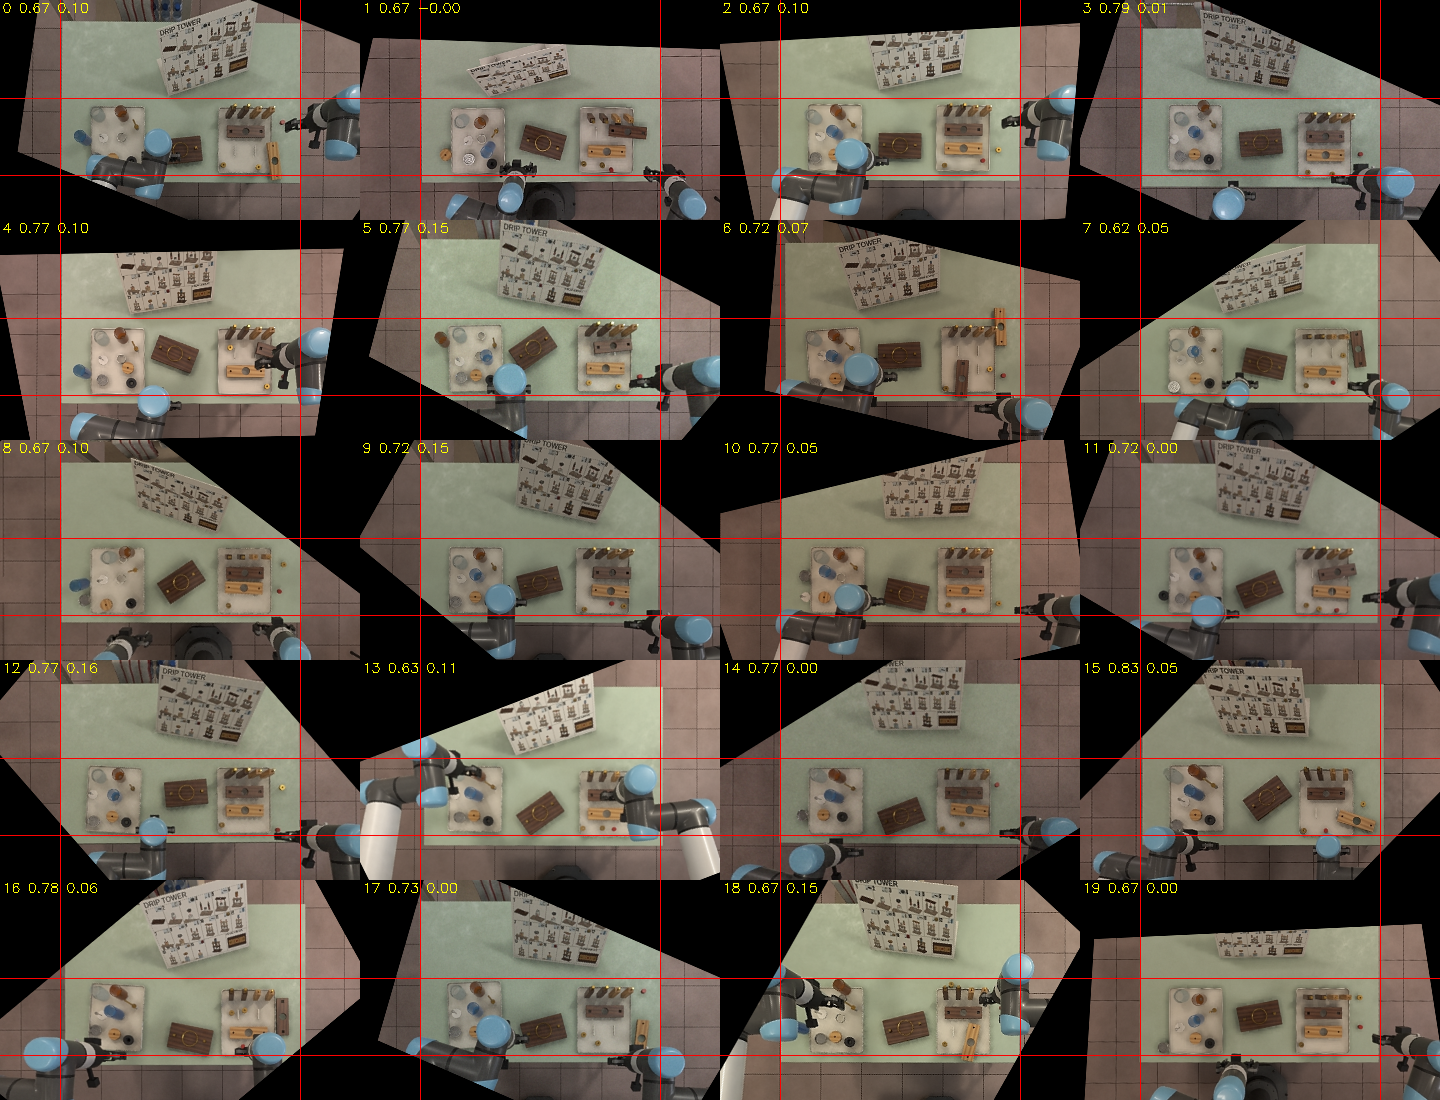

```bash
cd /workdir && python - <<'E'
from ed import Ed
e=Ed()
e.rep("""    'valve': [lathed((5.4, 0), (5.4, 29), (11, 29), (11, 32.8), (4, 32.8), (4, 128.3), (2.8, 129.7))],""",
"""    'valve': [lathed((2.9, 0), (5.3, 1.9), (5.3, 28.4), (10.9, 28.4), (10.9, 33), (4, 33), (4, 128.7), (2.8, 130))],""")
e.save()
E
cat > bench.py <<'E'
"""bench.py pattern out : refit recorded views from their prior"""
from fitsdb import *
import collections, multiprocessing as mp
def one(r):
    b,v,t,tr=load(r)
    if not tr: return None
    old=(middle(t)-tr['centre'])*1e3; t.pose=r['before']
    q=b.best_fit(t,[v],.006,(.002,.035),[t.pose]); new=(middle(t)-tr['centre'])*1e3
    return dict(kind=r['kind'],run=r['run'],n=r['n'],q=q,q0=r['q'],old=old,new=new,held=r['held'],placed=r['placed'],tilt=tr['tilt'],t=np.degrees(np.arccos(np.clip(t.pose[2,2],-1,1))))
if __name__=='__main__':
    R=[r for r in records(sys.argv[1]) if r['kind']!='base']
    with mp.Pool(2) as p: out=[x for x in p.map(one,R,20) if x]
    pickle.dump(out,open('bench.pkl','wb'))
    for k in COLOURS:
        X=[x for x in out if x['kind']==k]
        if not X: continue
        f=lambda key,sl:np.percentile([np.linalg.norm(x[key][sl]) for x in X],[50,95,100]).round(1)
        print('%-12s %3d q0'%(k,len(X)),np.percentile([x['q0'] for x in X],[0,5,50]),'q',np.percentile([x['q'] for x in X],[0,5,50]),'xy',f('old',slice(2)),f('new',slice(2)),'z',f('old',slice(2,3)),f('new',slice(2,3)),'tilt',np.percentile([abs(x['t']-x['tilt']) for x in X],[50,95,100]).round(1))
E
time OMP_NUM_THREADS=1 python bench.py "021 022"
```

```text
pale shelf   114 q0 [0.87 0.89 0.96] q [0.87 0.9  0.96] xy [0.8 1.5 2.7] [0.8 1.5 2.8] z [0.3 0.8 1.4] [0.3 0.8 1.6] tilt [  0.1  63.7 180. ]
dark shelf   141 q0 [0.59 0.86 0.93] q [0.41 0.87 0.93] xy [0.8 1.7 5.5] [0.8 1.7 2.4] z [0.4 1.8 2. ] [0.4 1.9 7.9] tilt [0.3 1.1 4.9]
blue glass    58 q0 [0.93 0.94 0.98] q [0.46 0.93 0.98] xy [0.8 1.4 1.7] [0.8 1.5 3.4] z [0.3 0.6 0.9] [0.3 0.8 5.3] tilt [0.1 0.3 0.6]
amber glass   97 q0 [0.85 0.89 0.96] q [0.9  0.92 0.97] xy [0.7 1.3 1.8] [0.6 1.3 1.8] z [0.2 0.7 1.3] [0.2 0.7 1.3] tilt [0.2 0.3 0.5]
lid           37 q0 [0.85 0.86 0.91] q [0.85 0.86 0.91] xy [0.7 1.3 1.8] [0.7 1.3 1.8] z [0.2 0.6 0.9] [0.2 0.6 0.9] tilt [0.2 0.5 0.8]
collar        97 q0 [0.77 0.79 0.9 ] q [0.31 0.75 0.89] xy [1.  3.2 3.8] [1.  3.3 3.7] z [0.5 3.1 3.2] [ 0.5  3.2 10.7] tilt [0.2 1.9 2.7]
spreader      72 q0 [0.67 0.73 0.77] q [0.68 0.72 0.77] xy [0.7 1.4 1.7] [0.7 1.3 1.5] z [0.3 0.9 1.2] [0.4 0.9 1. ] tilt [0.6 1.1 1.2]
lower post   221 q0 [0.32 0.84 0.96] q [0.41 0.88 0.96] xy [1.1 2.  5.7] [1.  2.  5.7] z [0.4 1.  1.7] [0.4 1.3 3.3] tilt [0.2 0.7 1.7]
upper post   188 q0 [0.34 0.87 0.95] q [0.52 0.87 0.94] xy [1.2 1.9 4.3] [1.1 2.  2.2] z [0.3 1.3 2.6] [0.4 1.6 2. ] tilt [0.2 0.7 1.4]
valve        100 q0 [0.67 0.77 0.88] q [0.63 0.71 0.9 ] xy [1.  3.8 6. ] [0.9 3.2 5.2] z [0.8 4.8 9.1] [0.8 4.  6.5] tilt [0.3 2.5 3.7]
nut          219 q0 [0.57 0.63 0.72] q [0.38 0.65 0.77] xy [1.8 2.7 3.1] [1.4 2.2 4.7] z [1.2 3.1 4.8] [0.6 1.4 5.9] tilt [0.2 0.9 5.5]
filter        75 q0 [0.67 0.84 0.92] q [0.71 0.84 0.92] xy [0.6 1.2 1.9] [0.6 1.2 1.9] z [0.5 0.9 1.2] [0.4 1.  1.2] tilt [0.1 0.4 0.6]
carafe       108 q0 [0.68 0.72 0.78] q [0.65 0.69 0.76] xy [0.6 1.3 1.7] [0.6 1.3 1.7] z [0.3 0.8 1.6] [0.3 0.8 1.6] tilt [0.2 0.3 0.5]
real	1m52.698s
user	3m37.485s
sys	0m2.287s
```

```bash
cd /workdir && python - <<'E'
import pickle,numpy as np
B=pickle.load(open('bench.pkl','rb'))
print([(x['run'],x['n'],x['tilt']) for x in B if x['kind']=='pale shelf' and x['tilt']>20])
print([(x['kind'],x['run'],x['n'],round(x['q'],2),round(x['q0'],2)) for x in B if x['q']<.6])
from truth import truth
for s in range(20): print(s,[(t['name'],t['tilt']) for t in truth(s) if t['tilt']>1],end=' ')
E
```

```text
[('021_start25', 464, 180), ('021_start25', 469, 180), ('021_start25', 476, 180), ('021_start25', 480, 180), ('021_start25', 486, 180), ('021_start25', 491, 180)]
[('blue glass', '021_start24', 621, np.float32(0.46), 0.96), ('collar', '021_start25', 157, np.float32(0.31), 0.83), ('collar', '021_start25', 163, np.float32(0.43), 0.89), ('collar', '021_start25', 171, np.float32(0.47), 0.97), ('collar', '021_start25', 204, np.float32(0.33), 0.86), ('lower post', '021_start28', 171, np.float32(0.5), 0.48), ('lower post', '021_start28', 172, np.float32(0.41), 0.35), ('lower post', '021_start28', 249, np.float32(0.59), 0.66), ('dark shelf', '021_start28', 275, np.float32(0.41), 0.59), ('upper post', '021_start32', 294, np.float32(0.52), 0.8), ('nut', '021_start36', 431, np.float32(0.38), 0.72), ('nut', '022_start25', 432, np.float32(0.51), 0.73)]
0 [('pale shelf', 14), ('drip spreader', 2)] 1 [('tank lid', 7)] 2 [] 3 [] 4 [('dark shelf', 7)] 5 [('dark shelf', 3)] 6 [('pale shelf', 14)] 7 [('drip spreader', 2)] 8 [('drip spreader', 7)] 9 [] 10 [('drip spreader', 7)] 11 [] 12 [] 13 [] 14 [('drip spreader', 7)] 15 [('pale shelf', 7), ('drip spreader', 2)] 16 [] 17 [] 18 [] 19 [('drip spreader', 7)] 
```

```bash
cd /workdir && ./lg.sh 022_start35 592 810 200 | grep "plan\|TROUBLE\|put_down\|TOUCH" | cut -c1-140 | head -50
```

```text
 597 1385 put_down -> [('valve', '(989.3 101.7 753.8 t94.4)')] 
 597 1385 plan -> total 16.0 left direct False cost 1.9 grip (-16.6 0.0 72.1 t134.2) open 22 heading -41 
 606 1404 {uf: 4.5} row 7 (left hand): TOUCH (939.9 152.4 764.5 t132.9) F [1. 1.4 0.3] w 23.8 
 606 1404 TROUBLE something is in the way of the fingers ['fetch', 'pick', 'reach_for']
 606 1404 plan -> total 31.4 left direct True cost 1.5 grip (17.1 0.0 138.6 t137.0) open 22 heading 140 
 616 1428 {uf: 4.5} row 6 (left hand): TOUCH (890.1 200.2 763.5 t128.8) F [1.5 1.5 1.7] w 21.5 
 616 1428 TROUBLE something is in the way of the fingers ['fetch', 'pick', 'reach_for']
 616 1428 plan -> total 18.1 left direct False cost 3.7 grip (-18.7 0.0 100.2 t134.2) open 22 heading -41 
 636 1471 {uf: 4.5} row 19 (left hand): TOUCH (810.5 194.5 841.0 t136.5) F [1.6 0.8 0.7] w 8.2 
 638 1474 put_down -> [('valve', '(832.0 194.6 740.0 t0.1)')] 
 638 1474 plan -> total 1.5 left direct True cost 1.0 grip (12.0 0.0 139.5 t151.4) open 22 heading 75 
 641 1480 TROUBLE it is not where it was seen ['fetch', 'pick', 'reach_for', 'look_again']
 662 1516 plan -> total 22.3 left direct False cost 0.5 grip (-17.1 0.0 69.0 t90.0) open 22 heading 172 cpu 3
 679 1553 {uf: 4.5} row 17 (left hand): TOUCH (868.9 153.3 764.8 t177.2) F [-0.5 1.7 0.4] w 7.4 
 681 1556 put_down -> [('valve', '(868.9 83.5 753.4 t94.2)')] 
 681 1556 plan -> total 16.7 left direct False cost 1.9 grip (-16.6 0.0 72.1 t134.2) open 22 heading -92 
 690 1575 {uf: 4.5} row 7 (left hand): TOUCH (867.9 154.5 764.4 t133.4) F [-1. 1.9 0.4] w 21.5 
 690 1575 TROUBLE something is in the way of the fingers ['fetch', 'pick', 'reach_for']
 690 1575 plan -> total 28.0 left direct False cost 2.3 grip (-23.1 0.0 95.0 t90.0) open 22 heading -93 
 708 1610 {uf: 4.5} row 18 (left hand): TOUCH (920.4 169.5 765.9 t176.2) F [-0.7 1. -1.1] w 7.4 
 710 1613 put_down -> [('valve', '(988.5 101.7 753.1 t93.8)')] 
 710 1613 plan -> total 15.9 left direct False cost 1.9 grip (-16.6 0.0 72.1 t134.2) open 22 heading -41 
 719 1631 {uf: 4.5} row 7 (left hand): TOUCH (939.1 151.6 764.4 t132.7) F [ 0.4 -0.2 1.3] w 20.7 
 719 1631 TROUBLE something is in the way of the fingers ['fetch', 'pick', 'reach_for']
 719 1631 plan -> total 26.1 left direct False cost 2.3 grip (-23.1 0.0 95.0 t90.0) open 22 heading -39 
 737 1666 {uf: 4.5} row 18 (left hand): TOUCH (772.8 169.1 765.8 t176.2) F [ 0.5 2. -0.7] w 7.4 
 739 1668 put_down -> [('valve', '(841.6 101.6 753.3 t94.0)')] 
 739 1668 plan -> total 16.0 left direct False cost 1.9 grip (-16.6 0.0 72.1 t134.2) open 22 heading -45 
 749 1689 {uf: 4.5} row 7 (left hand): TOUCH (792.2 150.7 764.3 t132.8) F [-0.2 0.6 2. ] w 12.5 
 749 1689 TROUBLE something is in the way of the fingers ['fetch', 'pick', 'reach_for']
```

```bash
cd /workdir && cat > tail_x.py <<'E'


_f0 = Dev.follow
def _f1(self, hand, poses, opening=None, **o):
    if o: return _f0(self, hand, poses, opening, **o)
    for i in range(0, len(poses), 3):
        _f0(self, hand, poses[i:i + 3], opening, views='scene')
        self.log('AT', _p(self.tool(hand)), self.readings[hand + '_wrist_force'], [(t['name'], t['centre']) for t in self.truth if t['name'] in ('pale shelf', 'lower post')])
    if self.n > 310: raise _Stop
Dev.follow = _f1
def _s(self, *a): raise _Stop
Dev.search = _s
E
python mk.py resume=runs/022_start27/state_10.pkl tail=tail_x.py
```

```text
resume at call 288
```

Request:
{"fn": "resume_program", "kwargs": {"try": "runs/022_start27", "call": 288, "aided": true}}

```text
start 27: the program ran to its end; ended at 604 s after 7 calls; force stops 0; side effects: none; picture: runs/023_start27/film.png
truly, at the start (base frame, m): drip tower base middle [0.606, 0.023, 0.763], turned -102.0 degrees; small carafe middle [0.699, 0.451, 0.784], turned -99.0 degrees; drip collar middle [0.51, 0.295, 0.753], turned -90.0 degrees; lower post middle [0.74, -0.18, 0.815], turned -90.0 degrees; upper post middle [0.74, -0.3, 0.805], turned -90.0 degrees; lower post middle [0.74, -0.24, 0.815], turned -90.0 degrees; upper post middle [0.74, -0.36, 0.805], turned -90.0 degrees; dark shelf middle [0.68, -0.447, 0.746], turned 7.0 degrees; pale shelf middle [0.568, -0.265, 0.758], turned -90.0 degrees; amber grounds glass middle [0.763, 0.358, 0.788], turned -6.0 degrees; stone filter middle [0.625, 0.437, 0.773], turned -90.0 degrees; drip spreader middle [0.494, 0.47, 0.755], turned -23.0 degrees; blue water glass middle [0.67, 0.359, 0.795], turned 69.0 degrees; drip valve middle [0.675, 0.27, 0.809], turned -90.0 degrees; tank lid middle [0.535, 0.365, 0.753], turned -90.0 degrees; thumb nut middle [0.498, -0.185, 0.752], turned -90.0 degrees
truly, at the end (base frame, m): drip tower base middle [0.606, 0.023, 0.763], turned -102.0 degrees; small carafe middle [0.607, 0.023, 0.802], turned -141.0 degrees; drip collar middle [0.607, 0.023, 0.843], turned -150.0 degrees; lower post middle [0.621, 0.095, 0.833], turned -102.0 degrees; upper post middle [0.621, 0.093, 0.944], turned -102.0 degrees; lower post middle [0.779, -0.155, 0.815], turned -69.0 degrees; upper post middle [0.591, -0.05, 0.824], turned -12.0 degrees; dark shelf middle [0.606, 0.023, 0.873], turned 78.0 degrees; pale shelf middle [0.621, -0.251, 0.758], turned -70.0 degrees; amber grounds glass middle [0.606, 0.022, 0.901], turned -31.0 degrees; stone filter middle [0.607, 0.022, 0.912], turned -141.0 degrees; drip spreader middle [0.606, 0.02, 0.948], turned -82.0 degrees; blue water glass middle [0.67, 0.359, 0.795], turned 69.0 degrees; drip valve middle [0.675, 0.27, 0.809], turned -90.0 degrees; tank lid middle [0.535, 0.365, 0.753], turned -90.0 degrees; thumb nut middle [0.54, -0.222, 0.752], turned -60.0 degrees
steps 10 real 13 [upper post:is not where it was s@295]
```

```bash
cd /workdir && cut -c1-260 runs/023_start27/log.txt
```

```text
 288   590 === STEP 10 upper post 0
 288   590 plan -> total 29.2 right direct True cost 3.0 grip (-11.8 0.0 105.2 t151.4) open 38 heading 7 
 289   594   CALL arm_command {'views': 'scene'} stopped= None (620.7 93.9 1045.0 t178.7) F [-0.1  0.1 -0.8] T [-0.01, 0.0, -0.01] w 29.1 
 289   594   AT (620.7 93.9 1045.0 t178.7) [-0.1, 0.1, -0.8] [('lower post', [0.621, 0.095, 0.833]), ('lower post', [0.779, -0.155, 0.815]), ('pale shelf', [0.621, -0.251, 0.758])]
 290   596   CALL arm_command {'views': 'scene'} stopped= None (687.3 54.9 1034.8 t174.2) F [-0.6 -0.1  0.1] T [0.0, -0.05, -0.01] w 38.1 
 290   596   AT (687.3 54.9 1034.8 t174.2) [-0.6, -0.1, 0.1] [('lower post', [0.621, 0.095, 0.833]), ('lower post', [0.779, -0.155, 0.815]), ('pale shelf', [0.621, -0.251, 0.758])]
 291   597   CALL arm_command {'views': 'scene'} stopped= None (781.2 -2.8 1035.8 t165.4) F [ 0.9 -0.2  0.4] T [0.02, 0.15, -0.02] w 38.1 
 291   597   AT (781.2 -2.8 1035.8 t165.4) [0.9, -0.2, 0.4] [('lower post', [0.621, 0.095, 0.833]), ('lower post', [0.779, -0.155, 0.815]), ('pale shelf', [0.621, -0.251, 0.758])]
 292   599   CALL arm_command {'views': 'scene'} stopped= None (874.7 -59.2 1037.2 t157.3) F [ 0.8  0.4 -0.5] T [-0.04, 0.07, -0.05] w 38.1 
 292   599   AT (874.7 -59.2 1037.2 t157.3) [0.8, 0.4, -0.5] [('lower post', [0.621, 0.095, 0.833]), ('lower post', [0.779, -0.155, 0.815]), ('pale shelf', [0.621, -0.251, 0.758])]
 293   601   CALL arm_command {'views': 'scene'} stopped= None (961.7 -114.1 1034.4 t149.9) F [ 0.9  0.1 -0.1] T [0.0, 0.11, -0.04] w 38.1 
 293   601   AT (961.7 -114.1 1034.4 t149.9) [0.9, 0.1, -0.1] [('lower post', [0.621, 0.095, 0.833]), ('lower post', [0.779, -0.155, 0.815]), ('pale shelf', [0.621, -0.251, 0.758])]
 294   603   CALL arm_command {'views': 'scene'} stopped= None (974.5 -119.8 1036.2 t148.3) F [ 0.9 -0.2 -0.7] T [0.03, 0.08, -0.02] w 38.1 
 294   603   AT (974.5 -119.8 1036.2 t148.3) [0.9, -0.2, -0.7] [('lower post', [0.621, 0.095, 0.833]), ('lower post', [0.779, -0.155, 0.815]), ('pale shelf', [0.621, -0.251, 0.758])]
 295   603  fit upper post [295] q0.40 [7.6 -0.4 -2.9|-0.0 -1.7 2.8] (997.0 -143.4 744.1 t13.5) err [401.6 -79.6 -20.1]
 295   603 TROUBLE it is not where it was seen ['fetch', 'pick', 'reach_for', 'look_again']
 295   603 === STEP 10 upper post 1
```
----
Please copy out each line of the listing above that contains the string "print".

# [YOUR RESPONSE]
        print('%-12s %3d q0'%(k,len(X)),np.percentile([x['q0'] for x in X],[0,5,50]),'q',np.percentile([x['q'] for x in X],[0,5,50]),'xy',f('old',slice(2)),f('new',slice(2)),'z',f('old',slice(2,3)),f('new',slice(2,3)),'tilt',np.percentile([abs(x['t']-x['tilt']) for x in X],[50,95,100]).round(1))
print([(x['run'],x['n'],x['tilt']) for x in B if x['kind']=='pale shelf' and x['tilt']>20])
print([(x['kind'],x['run'],x['n'],round(x['q'],2),round(x['q0'],2)) for x in B if x['q']<.6])
for s in range(20): print(s,[(t['name'],t['tilt']) for t in truth(s) if t['tilt']>1],end=' ')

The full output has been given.